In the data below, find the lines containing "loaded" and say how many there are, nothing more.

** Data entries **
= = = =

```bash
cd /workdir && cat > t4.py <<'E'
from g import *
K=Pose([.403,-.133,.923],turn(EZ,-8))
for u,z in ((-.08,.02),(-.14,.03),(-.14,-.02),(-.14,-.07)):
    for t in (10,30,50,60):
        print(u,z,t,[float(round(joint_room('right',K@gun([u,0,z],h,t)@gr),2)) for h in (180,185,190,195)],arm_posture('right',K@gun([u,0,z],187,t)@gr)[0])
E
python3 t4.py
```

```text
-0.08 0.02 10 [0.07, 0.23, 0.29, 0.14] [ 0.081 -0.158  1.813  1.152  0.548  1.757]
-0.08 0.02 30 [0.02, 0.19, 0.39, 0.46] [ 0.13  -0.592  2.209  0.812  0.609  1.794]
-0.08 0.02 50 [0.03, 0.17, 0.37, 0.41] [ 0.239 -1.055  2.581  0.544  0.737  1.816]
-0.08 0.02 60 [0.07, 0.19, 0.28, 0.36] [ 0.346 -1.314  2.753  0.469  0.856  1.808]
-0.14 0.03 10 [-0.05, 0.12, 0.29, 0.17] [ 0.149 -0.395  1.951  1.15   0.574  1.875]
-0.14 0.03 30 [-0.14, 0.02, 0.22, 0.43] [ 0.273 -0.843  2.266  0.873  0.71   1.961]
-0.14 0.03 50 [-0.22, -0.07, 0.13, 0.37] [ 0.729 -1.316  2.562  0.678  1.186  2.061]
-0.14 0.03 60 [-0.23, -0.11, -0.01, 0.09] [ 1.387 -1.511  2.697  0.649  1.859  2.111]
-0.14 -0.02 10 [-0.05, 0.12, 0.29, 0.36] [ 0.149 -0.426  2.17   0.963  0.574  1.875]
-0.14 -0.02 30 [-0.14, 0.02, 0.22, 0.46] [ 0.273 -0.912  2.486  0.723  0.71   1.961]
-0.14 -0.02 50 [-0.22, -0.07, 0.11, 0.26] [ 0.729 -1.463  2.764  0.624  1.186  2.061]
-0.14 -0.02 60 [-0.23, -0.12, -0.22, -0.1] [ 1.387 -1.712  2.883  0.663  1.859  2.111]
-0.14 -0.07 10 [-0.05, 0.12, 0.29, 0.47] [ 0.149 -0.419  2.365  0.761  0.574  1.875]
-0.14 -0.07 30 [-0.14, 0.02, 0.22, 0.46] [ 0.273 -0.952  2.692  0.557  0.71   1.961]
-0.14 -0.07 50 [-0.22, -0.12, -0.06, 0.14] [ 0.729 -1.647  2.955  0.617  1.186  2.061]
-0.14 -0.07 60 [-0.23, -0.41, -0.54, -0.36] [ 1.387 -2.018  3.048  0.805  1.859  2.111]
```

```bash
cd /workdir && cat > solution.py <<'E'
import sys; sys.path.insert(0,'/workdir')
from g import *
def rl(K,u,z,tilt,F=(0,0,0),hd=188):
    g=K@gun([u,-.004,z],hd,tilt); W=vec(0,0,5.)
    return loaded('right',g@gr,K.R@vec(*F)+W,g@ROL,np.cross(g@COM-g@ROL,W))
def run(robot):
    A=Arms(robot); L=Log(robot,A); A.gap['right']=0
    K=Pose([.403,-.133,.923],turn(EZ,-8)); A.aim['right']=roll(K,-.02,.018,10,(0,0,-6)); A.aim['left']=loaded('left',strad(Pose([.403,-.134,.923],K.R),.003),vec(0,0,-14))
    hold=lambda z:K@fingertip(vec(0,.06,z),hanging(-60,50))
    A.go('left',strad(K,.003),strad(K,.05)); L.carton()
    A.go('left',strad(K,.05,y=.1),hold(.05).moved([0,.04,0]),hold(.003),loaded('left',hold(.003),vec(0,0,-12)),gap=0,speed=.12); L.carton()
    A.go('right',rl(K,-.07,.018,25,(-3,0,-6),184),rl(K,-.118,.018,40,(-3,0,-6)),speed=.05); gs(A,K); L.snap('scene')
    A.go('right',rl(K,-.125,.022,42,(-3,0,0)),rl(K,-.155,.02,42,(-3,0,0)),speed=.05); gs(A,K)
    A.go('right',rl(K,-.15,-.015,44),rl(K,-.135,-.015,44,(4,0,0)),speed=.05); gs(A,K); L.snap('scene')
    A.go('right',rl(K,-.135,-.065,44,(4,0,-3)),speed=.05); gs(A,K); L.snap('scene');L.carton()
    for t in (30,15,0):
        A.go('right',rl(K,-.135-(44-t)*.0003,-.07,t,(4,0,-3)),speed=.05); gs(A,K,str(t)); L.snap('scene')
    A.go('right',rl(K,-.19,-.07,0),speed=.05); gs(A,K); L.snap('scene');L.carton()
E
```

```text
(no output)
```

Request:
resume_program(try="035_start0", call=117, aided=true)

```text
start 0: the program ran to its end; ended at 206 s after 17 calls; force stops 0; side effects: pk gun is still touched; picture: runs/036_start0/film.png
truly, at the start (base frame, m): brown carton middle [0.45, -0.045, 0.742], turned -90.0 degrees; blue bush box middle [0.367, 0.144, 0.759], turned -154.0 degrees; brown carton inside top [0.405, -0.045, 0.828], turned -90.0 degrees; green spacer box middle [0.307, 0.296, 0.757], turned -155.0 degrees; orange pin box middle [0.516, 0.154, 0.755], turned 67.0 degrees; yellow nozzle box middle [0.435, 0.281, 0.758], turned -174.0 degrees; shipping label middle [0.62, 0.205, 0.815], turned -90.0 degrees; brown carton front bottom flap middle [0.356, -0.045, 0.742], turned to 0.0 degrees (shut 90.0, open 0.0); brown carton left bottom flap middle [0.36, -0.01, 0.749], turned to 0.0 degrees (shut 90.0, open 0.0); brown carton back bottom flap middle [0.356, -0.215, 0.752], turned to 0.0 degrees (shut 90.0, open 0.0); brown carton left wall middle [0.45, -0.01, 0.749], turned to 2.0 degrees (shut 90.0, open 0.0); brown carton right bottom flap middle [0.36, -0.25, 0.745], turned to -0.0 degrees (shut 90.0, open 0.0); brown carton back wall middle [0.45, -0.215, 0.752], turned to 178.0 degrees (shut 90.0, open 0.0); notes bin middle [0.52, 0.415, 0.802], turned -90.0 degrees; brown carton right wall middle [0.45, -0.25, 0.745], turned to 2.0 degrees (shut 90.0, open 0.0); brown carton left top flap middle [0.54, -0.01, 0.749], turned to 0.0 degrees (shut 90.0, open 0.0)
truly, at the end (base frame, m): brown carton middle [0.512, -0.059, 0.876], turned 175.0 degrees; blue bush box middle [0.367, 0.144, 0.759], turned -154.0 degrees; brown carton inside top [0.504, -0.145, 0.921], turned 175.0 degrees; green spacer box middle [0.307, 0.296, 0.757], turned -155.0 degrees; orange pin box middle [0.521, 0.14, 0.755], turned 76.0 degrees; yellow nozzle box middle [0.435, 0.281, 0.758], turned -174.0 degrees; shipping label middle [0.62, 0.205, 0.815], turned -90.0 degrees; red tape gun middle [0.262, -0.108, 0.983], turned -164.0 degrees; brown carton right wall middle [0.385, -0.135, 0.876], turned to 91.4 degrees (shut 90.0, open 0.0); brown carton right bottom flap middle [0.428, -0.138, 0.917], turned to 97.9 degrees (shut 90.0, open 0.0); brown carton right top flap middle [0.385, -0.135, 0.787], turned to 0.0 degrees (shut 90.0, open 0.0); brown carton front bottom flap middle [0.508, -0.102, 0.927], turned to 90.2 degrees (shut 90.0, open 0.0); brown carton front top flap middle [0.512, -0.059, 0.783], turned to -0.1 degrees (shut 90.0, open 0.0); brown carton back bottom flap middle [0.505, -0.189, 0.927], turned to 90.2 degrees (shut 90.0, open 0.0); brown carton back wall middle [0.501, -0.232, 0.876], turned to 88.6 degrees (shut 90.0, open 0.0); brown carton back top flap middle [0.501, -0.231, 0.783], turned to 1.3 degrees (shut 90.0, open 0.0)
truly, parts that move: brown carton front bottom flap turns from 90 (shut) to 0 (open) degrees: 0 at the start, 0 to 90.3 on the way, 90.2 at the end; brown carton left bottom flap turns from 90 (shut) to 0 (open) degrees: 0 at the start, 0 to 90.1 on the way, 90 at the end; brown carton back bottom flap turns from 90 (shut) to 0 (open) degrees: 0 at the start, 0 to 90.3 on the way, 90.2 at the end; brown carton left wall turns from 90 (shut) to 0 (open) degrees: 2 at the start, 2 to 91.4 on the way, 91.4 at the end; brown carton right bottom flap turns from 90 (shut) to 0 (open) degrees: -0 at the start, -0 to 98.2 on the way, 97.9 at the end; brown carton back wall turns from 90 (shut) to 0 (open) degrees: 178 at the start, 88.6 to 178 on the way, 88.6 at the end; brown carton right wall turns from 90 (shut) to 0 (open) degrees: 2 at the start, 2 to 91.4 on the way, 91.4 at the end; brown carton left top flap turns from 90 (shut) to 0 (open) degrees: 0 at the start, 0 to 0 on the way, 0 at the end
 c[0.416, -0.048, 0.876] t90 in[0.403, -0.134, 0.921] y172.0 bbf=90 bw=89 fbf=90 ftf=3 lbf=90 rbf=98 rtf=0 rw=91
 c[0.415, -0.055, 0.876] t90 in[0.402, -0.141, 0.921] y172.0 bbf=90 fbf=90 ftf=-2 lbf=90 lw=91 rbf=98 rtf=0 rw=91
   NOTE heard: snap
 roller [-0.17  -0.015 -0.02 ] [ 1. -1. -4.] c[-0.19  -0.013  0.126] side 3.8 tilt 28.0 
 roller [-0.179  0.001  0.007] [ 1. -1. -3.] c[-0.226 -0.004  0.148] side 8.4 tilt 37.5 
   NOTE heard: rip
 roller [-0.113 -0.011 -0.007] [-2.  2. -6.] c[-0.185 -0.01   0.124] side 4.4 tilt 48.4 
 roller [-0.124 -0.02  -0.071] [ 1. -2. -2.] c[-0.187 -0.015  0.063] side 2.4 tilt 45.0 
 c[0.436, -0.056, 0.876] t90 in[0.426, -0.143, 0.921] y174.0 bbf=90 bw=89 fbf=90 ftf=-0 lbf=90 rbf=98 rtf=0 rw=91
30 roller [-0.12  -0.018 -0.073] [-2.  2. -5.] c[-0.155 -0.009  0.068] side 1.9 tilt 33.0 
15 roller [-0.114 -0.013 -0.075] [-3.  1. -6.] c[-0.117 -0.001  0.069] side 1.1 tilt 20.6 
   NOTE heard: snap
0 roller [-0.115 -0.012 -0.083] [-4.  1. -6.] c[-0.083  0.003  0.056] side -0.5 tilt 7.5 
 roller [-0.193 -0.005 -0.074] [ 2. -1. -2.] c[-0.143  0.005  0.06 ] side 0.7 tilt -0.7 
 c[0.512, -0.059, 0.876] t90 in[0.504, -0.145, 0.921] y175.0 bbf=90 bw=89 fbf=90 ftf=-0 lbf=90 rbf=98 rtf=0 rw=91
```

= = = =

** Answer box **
3